Data sharing is when a company chooses to make the data they’ve collected available at a broader level. The sharing of information is a practice that has been done in the academic field for a long time, but it is also a widely-used practice in non-academic areas, like retail.
Data-sharing consists of four main parts: data collection, data preparation, and data analysis.
Data collection can be completed using interviews, questionnaires, polls, visual observations, tests, records and documents, and surveys, among other things. Some of these forms allow you to collect data more quickly than others. For example, standardized test responses are recorded using a computer or using a Scantron. Both of these enable the data to be collected and organized almost instantaneously. On the other hand, visual observations require you to extract the data you feel is relevant and input it manually.
Once data has been collected and entered into a data management system, it is time to prepare it. Data preparation “prepares” data for analysis by cleaning up and structuring it in a way that makes it usable. Data is entered into the system and cleaned during this step, which involves removing any empty responses, correcting any errors, and reformatting.
Data analysis is the process of taking prepared data and interpreting it, making that data usable. During data analysis, analysts inspect data, highlight trends, make predictions, and translate the data into usable information.
There are many reasons why an organization would choose to share its data. The three main reasons are collaboration, education, and the sharing of resources.
Using data to create partnerships with other companies or organizations can lead to better product development. For example, if a popular restaurant chain chooses to collaborate with a supermarket, that restaurant chain can use its market trends to expand its business into retail. This type of collaboration means both companies will profit in the end. The restaurant chain will see increased revenue through the grocery store chain, and the grocery store will be able to wield the restaurant’s popularity to boost their own profits.

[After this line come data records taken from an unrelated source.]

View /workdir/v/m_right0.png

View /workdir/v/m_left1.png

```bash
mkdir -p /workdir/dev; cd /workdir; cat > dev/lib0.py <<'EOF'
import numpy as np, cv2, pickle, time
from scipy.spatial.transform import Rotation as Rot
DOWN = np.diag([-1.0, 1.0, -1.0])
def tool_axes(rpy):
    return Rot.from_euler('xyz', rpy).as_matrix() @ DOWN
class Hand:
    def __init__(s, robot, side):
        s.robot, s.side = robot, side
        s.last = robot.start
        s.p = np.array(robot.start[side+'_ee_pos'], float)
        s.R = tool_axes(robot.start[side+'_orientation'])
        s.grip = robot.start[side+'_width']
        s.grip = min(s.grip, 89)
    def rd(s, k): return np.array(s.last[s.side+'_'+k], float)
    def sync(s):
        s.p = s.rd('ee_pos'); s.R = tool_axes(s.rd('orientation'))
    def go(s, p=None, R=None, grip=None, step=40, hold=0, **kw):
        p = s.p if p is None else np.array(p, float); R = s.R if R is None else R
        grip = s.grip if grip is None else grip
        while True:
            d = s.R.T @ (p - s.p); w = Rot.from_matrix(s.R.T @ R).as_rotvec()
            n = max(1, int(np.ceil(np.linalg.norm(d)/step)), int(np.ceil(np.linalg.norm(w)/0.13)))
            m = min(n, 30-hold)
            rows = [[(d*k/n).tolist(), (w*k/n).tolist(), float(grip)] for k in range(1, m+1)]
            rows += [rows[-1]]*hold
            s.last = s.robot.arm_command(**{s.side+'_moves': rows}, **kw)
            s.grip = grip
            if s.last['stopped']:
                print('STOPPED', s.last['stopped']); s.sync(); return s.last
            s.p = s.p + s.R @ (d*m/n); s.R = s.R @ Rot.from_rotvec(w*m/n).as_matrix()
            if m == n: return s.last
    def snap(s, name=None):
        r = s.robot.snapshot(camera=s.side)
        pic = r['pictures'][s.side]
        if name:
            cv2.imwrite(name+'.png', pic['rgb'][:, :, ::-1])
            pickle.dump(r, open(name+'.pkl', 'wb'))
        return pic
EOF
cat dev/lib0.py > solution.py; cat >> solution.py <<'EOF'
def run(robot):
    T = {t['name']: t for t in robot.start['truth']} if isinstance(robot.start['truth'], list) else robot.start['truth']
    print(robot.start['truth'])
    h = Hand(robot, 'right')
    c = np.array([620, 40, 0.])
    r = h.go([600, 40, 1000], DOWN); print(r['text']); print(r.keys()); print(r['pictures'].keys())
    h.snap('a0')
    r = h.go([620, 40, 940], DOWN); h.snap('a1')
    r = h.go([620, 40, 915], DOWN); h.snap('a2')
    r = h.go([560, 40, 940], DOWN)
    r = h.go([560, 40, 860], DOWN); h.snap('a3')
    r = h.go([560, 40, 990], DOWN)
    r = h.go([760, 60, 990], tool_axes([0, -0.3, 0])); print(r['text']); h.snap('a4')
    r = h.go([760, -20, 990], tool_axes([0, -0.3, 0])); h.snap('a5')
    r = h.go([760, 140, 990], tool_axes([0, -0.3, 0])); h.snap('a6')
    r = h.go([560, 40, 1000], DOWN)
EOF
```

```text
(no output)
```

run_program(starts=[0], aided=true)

Sharing data can also allow companies to show complete transparency concerning their business practices, revenues, and spending. Transparency can increase consumer confidence in the company and appease shareholders who hold a financial stake in the company.
The sharing of data and research is essential to many industries because it can increase the overall value of the data.
In for-profit industries, data from one company might be shared with another field to increase profits. For example, data mining from search engines can allow companies to target advertising and increase revenue.
Sharing data can increase innovation in the academic or science fields by widening the pool of experts studying the data. For example, when one pharmaceutical company develops a medication or vaccine, they might share their data and research with other agencies. Sharing in this way can also allow medications to be made available to broader swaths of the world.
Selling or auctioning data to other companies is one way to share data. For example, when a person visits a website, their activity can be sent to advertisers, who will then decide whether or not they want to make a bid to show that person targeted advertising.
When one company hires another company to perform a service, that service provider then gains access to all of the company’s data. For example, if a website collects the DNA of users to reveal their heritage, that company will typically use a privately owned DNA laboratory to test the samples. When data is sent from the collection company to the testing company in the form of customer information, two organizations now have access to that set of data.
Data sharing can have many uses, making it essential for companies to understand how and why it should be shared. Being able to broaden the scope of research, identify cross-market trends, and combine resources can benefit all parties involved.